En un primer momento se realizaron una serie de estudios preliminares para determinar las principales características técnicas de la obra y el estado de conservación que inicialmente presentaba.
El soporte adolecía de multitud de deformaciones, manchas y lagunas. Estaba atacado por la acción de microorganismos e insectos y presentaba una serie de daños causados por unos intentos de reparación sin criterio y con materiales que han envejecido inconvenientemente realizados durante su última encuadernación. La misma adolecía de los efectos de un precario mantenimiento, ya que la piel de la cubierta sufría un proceso de descomposición grave causado por algún producto poco adecuado que se le aplicó en un momento indeterminado. La detección de lagunas y restos de insectos xilófagos planteó la necesidad de llevar a cabo una medida básica mediante un tratamiento de desinsectación-desinfección por gases inertes. Estos exámenes previos a la intervención fueron completados durante el proceso de desmontaje de la obra, momento en que todos sus componentes y su estructura pudieron ser observados en su totalidad.
La repoblación llevada a cabo durante el siglo XIII por las coronas de Castilla y Aragón se hizo principalmente siguiendo el modelo de repartimiento o entrega masiva de bienes urbanos y rústicos a repobladores y demás beneficiarios de las conquistas.
Aunque esta práctica se repitió en muchas ocasiones, documentalmente sólo se han conservado 6 Libros de Repartimientos aunque se tienen noticias de otros desaparecidos como el de Niebla.
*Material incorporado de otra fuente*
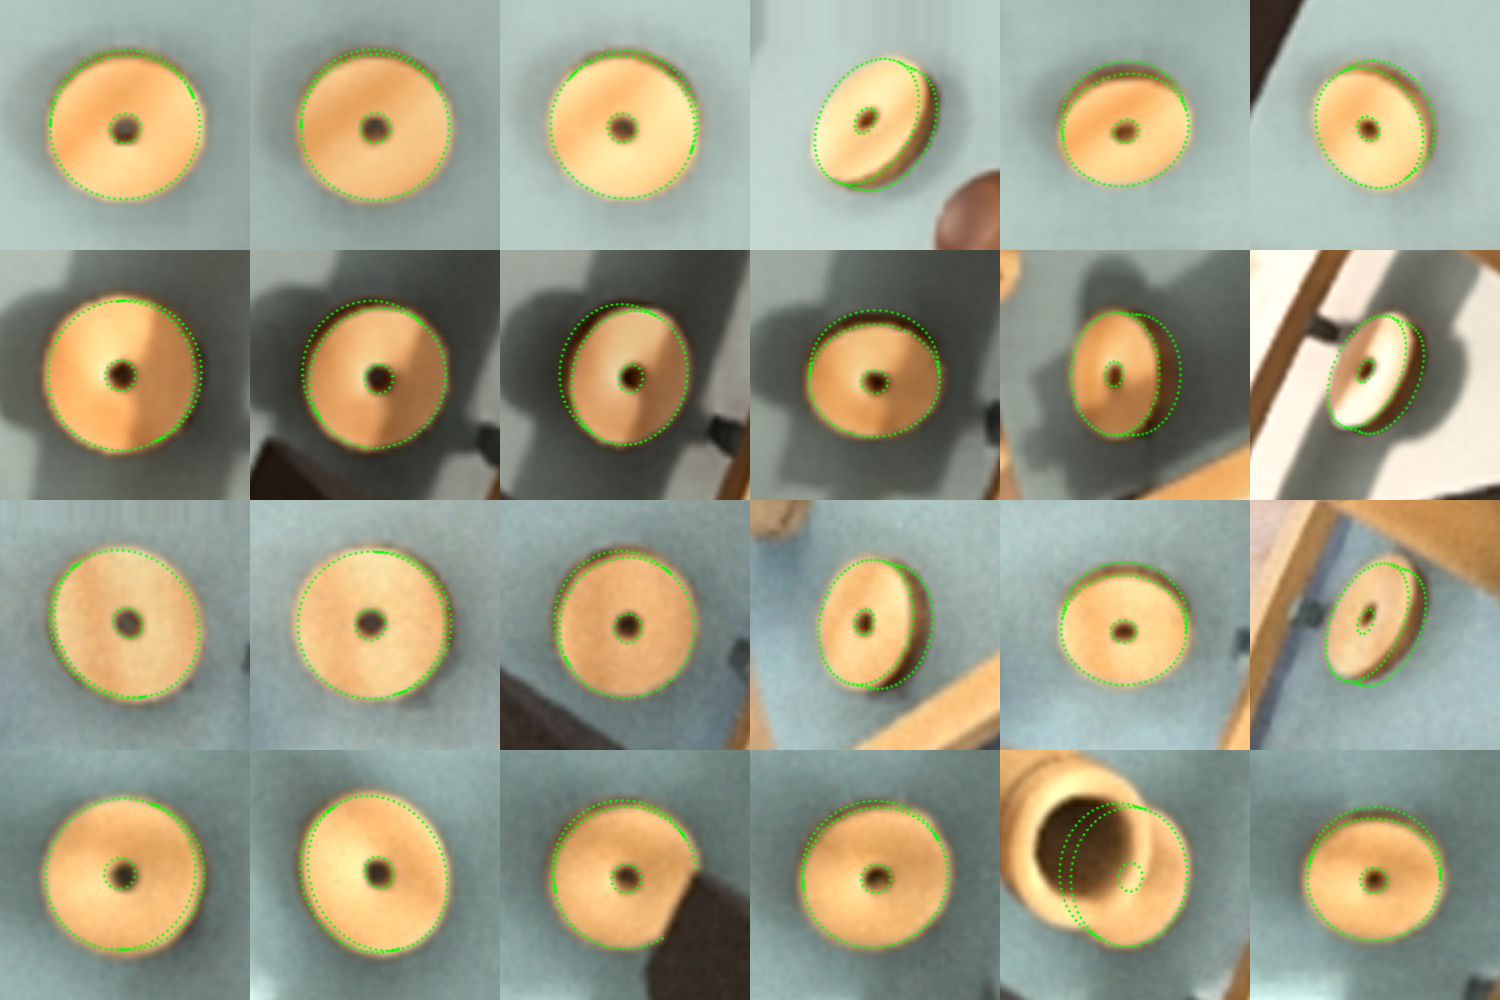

Todos corresponden al reino de Sevilla y por orden de antigüedad son los de Sevilla, Carmona, Écija, Jerez, Cádiz-Puerto de Santa María y Vejer de la Frontera. Siendo el de Jerez de la Frontera el más completo de todos los conservados, con una minuciosidad increíble, el escribano iba registrando casa por casa y anotando sus pobladores.